Die einzelnen Positionen der Universitätsstadt Marburg zu diesen Änderungen sind weiter unten unter P. 5 aufgeführt.

 

4. Funktionen des Oberzentrums Marburg in und für Mittelhessen im Wechselspiel mit Marburger Interessenlagen

Gemäß den landesplanerisch zugewiesenen Funktionen als Oberzentrum hat Marburg vielschichtige Versorgungsfunktionen für unterschiedlich bemessene Einzugsbereiche. Beispielsweise im Hinblick auf Bildung, Ausbildung und Krankenversorgung erstrecken sich die Versorgungs- und Einzugsbereiche teilweise über die Region Mittelhessen hinaus. Mit der Erfüllung oberzentraler Aufgabenstellungen und im Verbund mit verschiedenen (international operierender) Gewerbe- und Dienstleistungsbetrieben ist Marburg zudem ein gewichtiger Arbeitsplatzschwerpunkt für die gesamte Region Mittelhessen. Schließlich ist Marburg einer der Bevölkerungsschwerpunkte in Mittelhessen.

Selbstverständlich liegt es im Interesse des Magistrats, dass diese oberzentralen Funktionen weiterhin ausgefüllt werden können und mittels Investitionen in öffentlichen Infrastrukturen und einer vorausschauenden Daseinsvorsorge übergeordneter Planungen gebührend und zielkonform unterstützt werden.

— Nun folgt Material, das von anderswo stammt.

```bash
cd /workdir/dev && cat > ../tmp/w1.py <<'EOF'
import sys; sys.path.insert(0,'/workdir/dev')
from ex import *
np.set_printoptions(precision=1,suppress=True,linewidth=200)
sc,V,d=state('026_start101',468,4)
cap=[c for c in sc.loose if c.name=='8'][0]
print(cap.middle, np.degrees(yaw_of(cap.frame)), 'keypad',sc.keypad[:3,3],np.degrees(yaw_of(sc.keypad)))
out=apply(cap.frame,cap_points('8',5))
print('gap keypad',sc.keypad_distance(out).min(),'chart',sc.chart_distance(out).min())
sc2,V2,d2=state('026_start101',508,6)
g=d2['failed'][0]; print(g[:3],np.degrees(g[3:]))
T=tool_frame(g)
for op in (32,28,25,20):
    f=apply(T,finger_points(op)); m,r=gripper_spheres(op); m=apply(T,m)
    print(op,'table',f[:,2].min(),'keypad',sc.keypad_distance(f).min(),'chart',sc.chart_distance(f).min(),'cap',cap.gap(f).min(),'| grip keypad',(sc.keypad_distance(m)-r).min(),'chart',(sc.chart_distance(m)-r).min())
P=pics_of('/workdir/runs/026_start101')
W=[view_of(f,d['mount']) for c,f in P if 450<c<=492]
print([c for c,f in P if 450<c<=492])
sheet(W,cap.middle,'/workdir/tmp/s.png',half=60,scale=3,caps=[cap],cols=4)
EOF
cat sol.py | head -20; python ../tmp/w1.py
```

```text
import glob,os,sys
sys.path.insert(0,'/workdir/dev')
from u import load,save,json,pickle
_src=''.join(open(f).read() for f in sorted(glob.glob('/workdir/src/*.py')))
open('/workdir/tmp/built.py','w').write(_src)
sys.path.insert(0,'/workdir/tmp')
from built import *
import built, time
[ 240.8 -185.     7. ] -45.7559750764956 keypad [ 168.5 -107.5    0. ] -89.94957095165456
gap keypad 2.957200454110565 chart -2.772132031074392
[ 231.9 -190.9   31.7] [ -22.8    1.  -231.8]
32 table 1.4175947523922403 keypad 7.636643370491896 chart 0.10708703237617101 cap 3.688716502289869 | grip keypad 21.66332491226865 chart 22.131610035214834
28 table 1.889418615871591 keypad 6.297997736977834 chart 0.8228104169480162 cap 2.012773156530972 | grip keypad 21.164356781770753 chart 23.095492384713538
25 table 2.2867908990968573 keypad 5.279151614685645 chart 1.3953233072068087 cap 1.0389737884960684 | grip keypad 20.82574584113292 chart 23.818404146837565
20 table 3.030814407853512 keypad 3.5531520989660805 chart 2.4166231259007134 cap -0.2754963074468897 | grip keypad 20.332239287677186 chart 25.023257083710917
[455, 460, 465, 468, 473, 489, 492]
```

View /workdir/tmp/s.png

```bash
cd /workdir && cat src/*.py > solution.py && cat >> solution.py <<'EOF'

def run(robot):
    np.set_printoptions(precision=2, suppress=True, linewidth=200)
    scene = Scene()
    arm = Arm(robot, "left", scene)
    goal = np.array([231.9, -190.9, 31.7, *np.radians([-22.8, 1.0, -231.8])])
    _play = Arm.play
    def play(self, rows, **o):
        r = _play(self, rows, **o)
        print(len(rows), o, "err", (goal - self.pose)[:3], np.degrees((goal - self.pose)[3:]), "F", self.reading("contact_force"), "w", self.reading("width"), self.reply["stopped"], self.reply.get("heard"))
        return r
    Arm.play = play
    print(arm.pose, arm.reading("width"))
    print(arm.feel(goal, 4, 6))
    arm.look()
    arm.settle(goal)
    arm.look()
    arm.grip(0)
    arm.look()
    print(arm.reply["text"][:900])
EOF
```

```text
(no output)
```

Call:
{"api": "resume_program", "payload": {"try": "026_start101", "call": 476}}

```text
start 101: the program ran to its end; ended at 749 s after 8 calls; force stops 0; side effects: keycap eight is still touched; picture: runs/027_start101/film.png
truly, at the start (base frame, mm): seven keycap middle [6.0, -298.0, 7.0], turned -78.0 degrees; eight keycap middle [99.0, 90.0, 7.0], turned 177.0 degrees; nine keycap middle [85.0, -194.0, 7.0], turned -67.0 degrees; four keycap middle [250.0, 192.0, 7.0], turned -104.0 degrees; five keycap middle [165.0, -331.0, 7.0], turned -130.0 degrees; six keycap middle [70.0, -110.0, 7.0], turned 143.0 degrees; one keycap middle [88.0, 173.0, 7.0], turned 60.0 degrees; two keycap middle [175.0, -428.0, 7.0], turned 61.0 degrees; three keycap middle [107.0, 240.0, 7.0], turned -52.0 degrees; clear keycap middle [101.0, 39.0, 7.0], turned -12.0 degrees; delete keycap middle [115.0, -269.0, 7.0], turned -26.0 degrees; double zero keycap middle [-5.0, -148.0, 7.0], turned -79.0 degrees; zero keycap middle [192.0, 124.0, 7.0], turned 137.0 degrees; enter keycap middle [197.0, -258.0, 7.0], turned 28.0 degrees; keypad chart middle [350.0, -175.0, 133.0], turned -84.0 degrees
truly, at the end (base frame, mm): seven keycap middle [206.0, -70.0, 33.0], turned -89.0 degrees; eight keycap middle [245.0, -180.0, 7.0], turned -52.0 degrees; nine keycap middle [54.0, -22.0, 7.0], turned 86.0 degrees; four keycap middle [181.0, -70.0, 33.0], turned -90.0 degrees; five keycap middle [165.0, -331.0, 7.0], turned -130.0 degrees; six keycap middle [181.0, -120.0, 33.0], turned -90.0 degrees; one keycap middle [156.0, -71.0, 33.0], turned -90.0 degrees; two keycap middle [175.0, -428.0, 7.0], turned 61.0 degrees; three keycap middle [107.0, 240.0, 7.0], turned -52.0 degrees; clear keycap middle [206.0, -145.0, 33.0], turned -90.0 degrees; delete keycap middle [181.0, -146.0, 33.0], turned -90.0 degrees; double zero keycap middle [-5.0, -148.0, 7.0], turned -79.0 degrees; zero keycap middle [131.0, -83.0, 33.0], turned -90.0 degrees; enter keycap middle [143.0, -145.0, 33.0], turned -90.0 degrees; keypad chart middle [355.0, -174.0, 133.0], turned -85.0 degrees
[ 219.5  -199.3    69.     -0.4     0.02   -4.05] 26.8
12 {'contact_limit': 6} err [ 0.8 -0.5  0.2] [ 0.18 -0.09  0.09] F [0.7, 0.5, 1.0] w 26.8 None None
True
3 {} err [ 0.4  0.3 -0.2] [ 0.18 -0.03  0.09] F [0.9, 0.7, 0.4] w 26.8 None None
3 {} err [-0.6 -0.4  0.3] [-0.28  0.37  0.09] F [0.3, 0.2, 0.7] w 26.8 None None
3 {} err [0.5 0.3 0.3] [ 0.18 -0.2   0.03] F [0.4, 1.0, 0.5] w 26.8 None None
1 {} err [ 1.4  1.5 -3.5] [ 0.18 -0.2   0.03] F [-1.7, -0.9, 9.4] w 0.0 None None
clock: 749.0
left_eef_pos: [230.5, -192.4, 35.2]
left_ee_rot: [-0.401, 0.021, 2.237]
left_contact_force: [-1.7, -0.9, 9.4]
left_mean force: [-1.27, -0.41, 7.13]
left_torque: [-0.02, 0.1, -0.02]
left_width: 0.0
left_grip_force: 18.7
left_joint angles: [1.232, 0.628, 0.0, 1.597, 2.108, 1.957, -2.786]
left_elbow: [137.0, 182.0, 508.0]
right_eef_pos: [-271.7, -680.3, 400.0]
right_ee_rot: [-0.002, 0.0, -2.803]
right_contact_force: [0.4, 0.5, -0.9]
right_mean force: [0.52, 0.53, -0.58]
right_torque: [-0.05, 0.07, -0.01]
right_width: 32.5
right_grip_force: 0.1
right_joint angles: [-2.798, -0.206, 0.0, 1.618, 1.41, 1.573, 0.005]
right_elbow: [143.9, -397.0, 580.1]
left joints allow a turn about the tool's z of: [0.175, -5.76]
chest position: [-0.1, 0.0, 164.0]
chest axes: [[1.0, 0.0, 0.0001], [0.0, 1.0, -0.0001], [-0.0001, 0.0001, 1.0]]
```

Im Zusammenhang mit der Funktion als Arbeitsplatzschwerpunkt der Region herrscht grundsätzlich Interessendeckung zwischen Stadt und Region, wenn in Marburg Entwicklungsoptionen in Form von „Vorranggebiete Industrie und Gewerbe Planung“ ausgewiesen werden, um Betrieben am Bevölkerungsschwerpunkt Flächenangebote zu unterbreiten. Aus städtischer Sicht ist es dagegen in vielerlei Hinsicht widersprüchlich, wenn Betriebe aus Marburg (weiterhin) in das Umland expandieren müssten und damit sowohl die Entfernung zwischen Arbeitsplatz und Wohnort verlängern und gleichzeitig funktionierenden ÖV-Netzangeboten ausweichen.

Die selbst für den regionalen Maßstab herausragende Bedeutung der Marburger Pharmaindustrie basiert zum wesentlichen Teil auch auf das Forschungs- und (universitäre) Ausbildungsumfeld und damit auch auf ganz spezifischen Standortbedingungen. Gleichzeitig treten an den tradierten Standorten in Marbach und Michelbach erhebliche verkehrliche Herausforderungen auf, die letztendlich auch auf den großen Einzugsbereichen der Mitarbeiter*innen aus der gesamten Region Mittelhessen beruhen.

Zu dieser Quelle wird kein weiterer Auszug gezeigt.